А какого рожна, спрашивается, собираться-то? Вот они пособники, все тут, рядом, на соседних нарах: Митяй Грач с сыном, Артемий Матата, Никола Вислый да братья Рваные — как ни есть земляки, орловчане, в войлочных гречушниках да армяках, подпоясанных лыком. Вместе чай еще по весне перлись сюда лесными тропами строить на болотине Чертоград, чтоб ему пусто было. Как бы теперь здесь и окочуриться не пришлось.

Не дохлебав, обулись поладнее, сунули топоры за опоясья и во главе с десятским тронулись.
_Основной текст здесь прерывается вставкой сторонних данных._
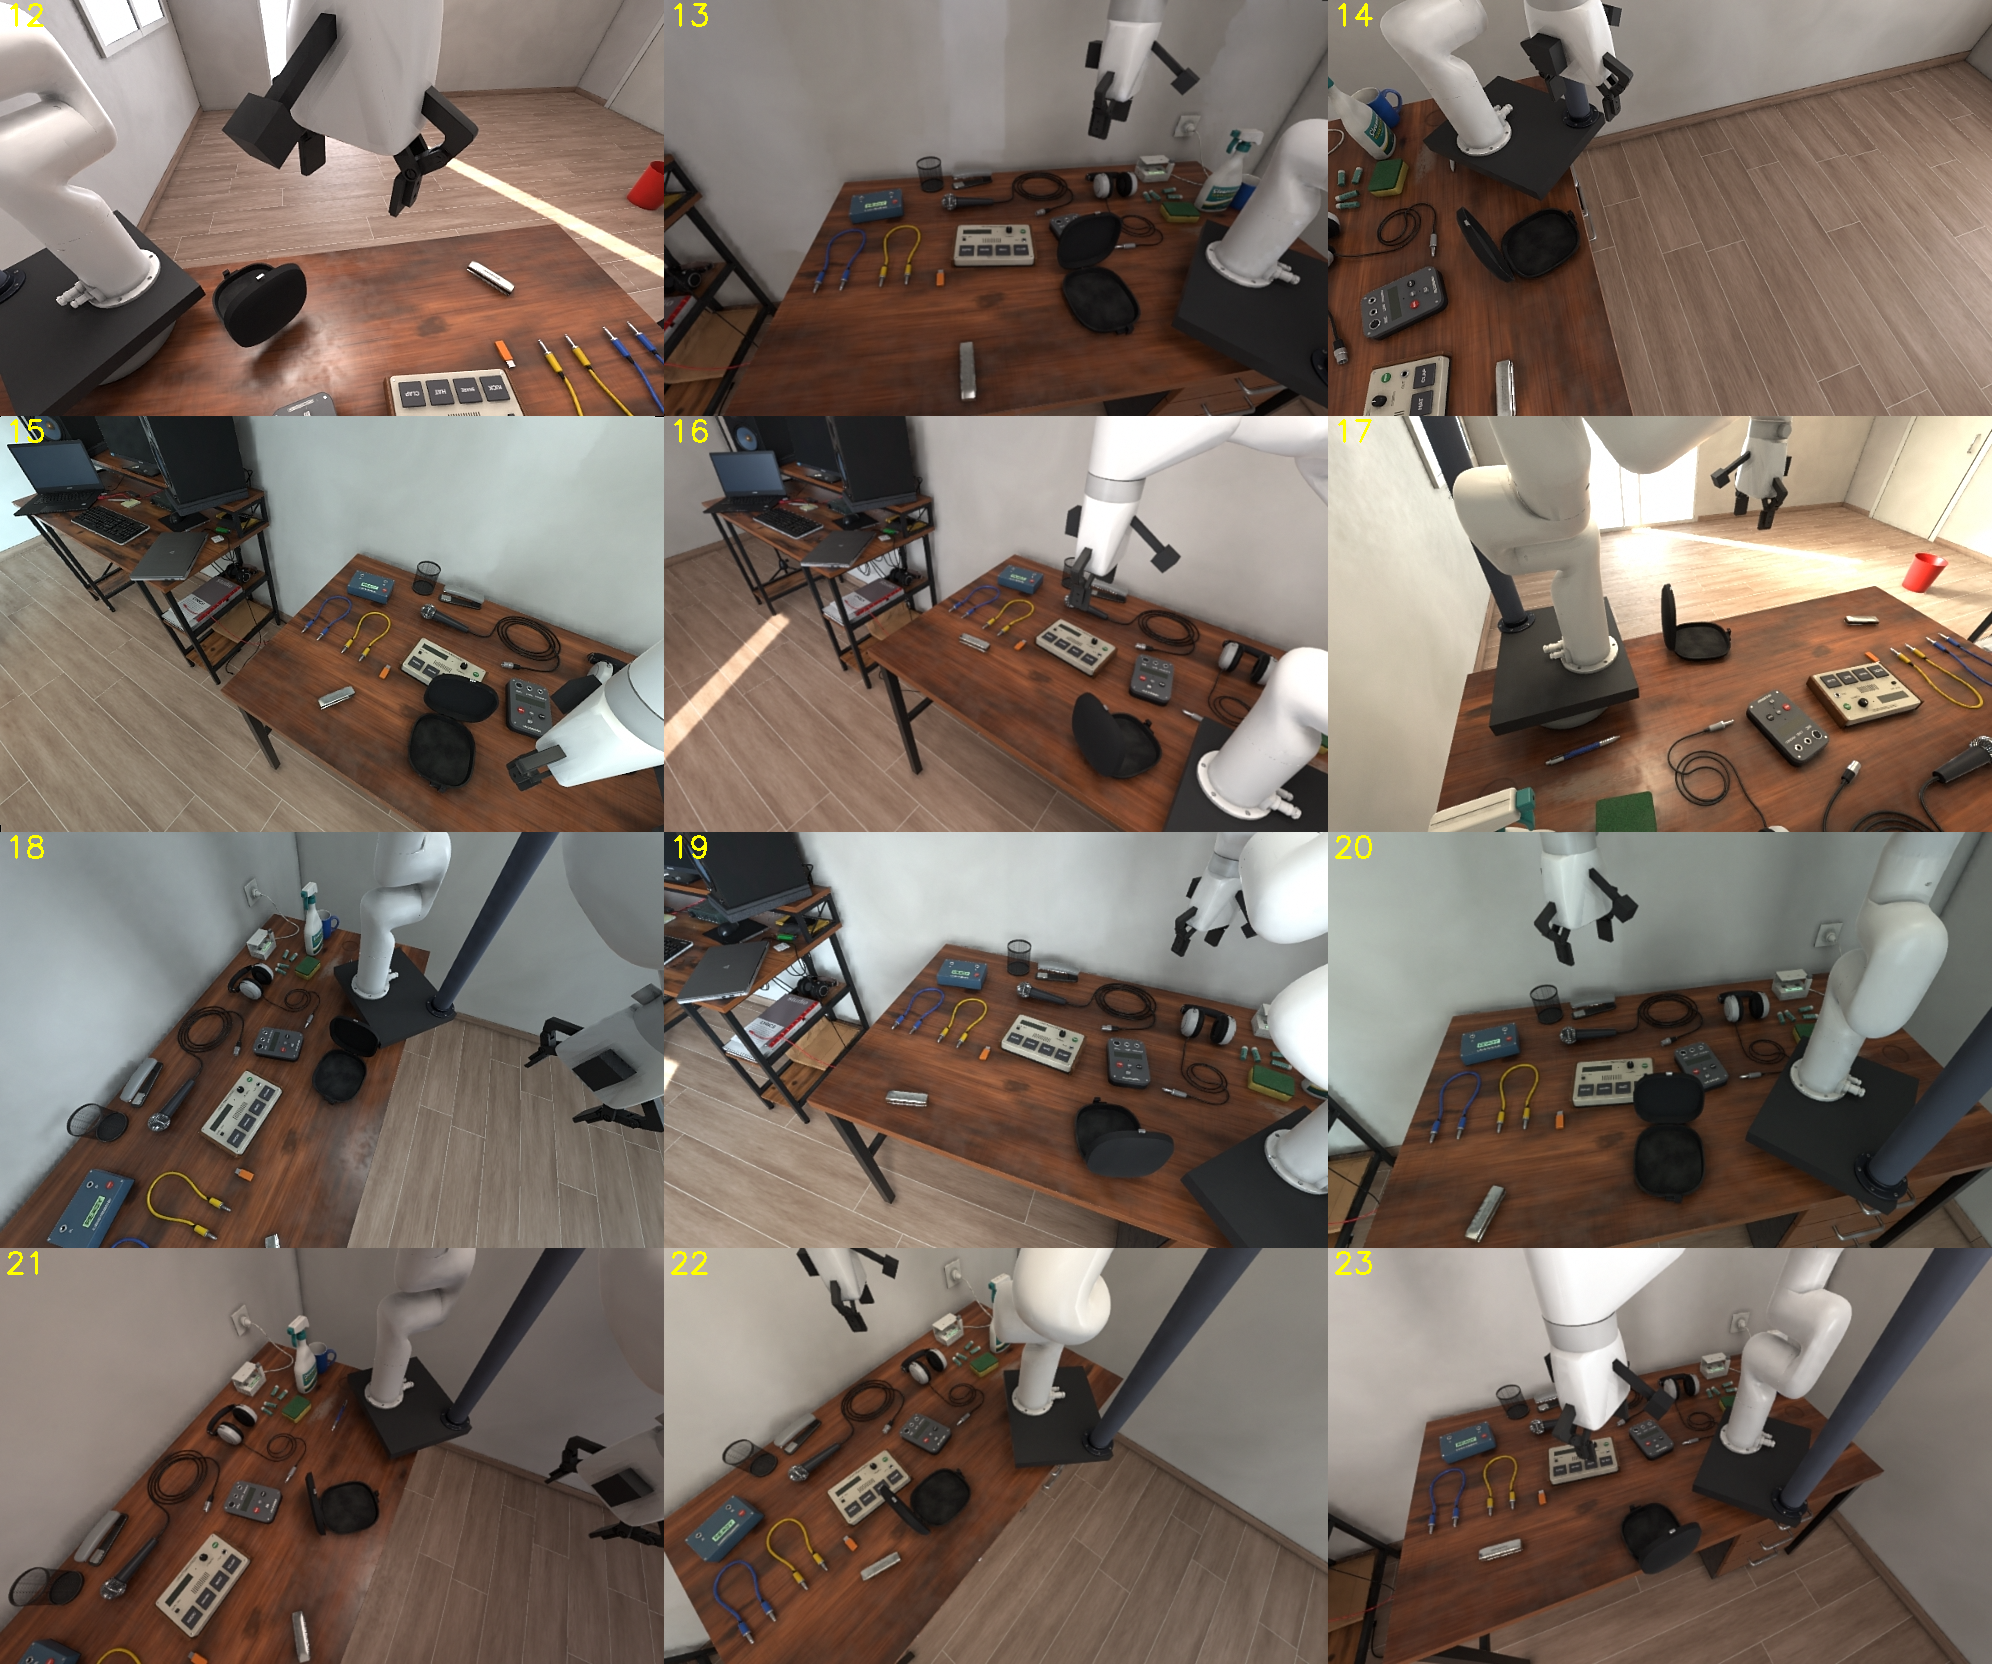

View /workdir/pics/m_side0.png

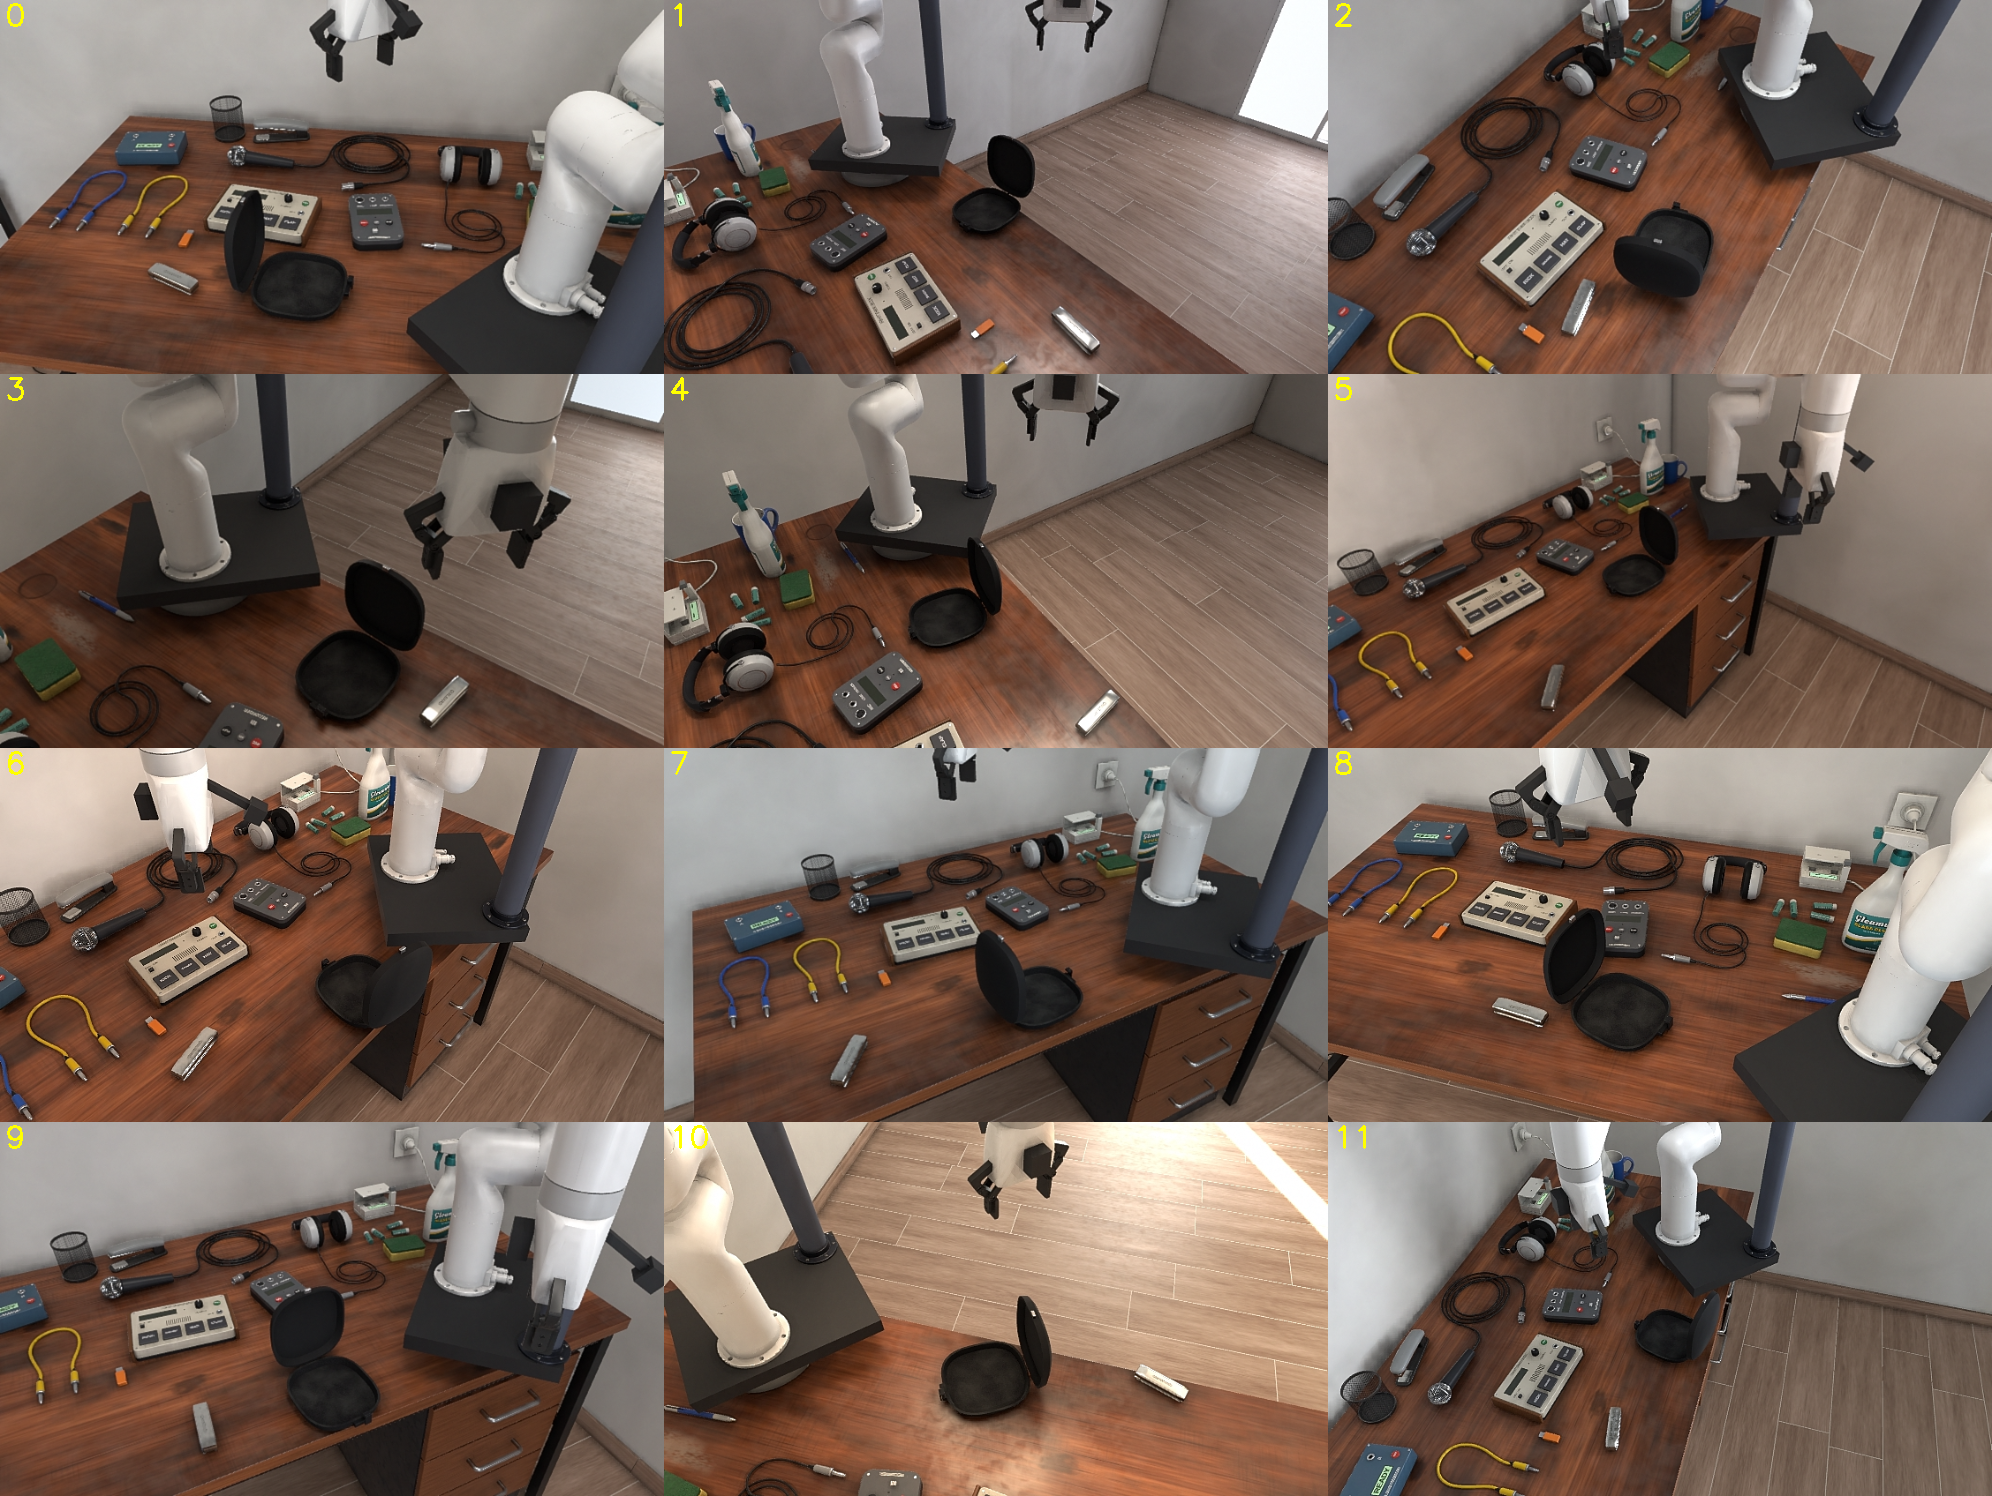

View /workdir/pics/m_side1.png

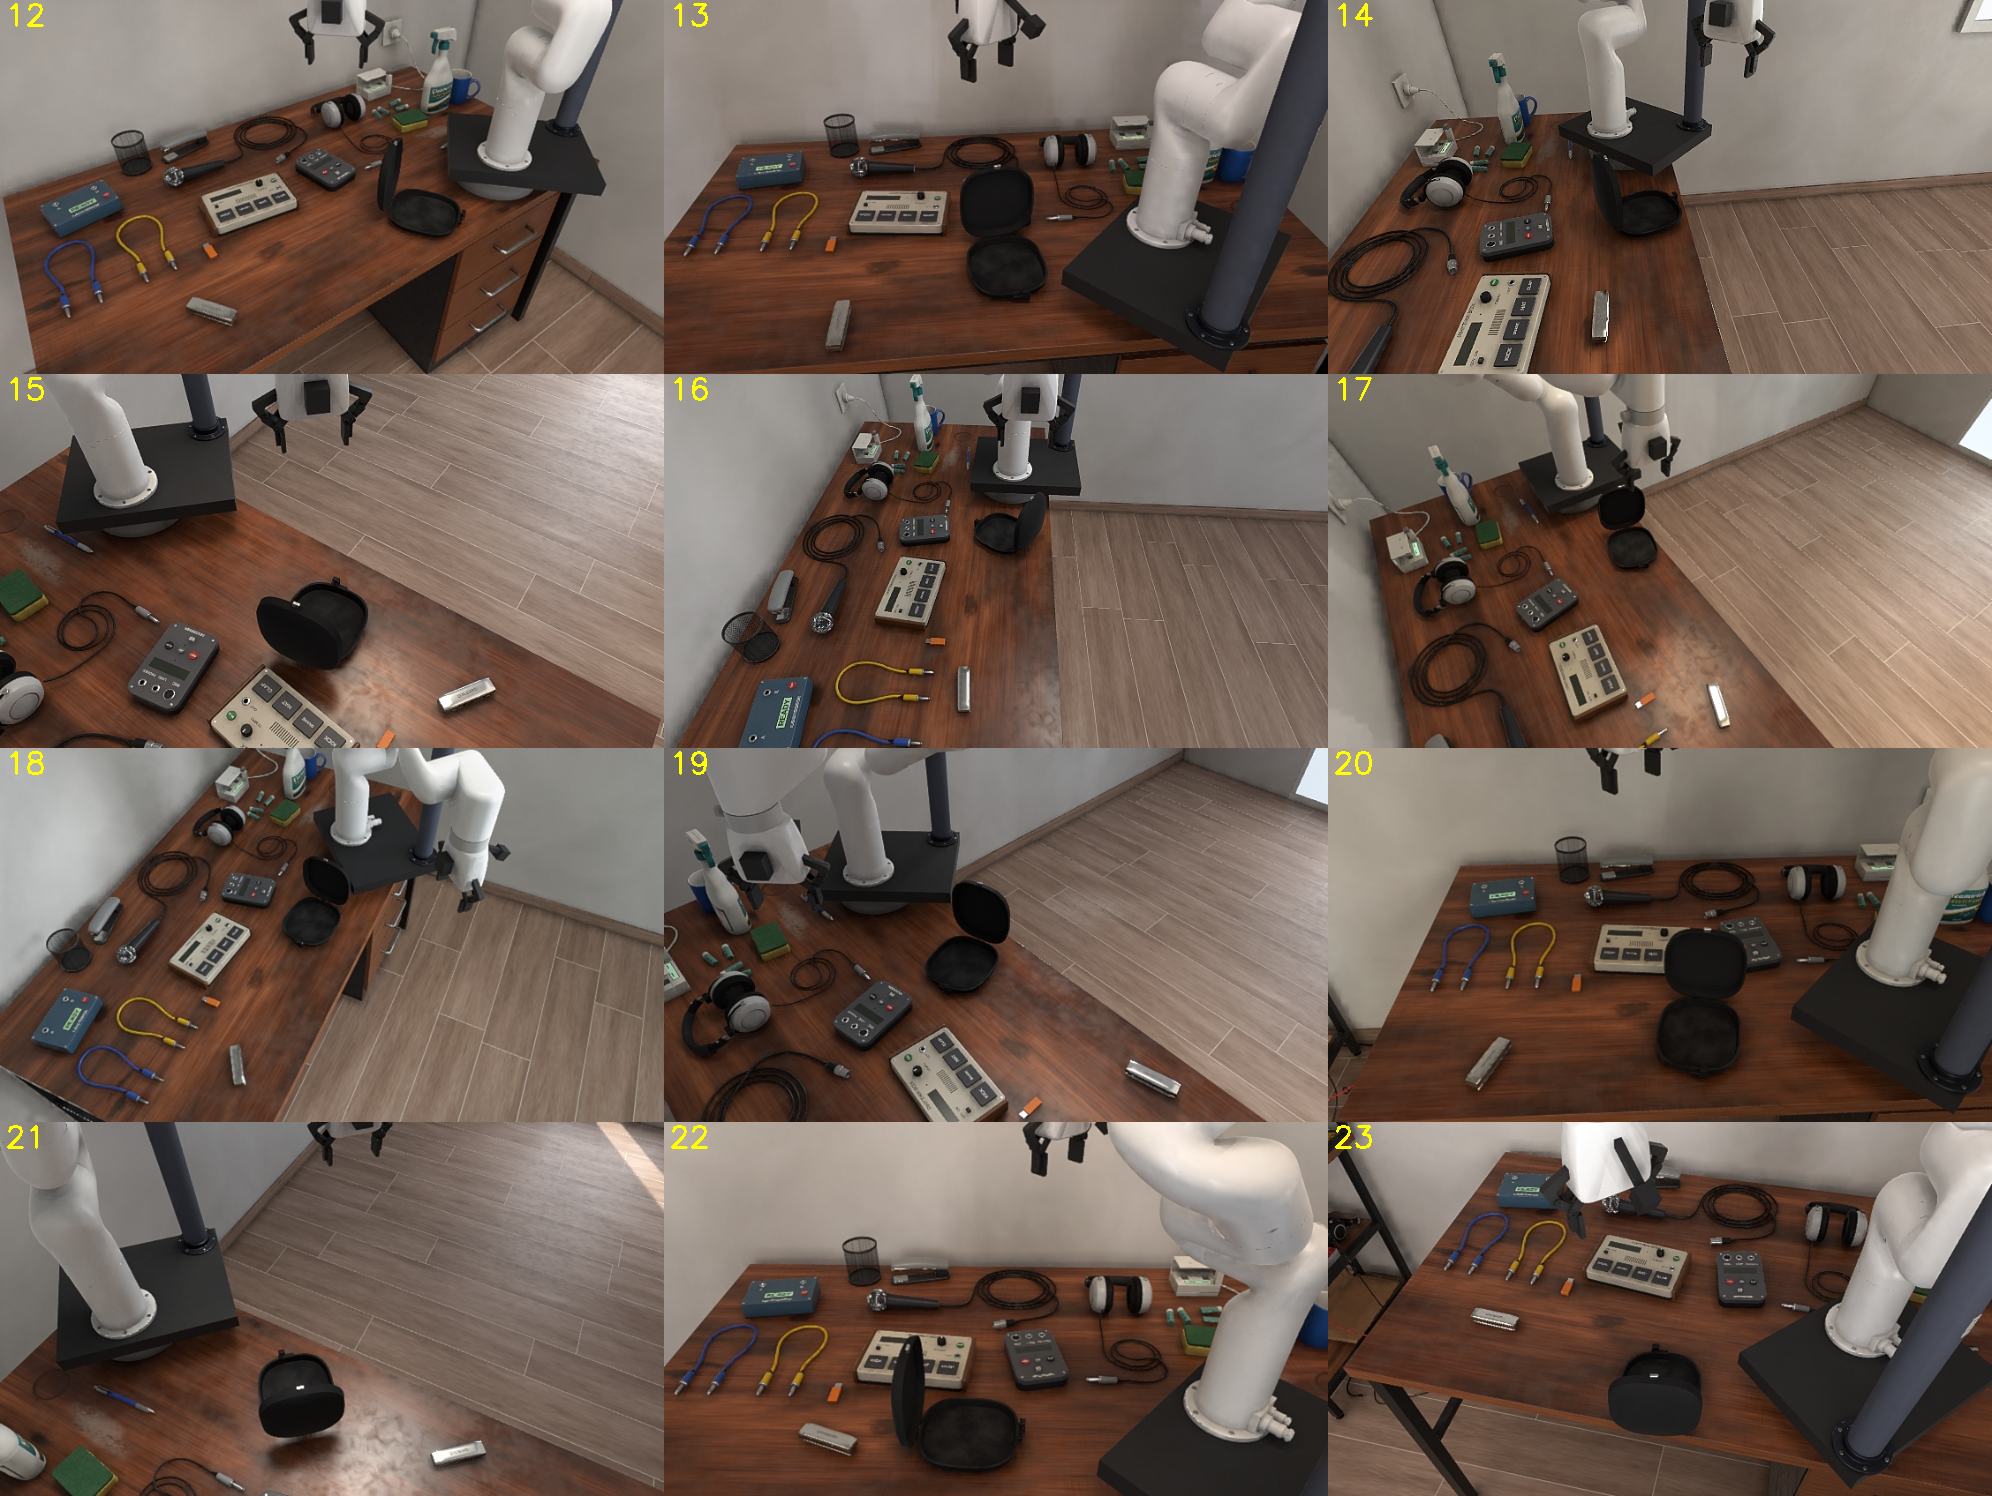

А чтобы греха какого не вышло, позади общества притулился сержант — при шпаге, в мятом зеленом мундире, с ликом усатым и зверообразным — Бориска Царев.

Несмотря на солнце день был свеж, близились, видать, звонкие утренники, а там, глядишь, и до зимы рукой подать, неласковой, с морозами да метелями. Охо-хо-хо-хо! Да и сейчас невесело было как-то на невских берегах, неуютно. Черные воды бились о бревенчатые набережные, ветер с моря разводил волну, и, шлепая по мокрым доскам, проложенным поперек бесчисленных луж, орловчане вдруг враз закрестились, вспомнили приснодеву нашу заступницу непорочную. С полсотни почитай народу, забравшись в стылую воду по пояс, вбивали сваи для устройства пристани. Слышался надрывный кашель, ругань, иные, застудив нутро, уже харкали кровью. «Господи, счастье-то какое, что древорубы мы», — следом за десятским орловские вышли на Большую Першпективу, где затевалась стройка великая: повсюду груды кирпичей, кучи песка, бунты леса, а уж народищу-то. Стук топоров, смрад дегтярный и громоподобный лай десятских — по-черному, по-матерному, до печенок.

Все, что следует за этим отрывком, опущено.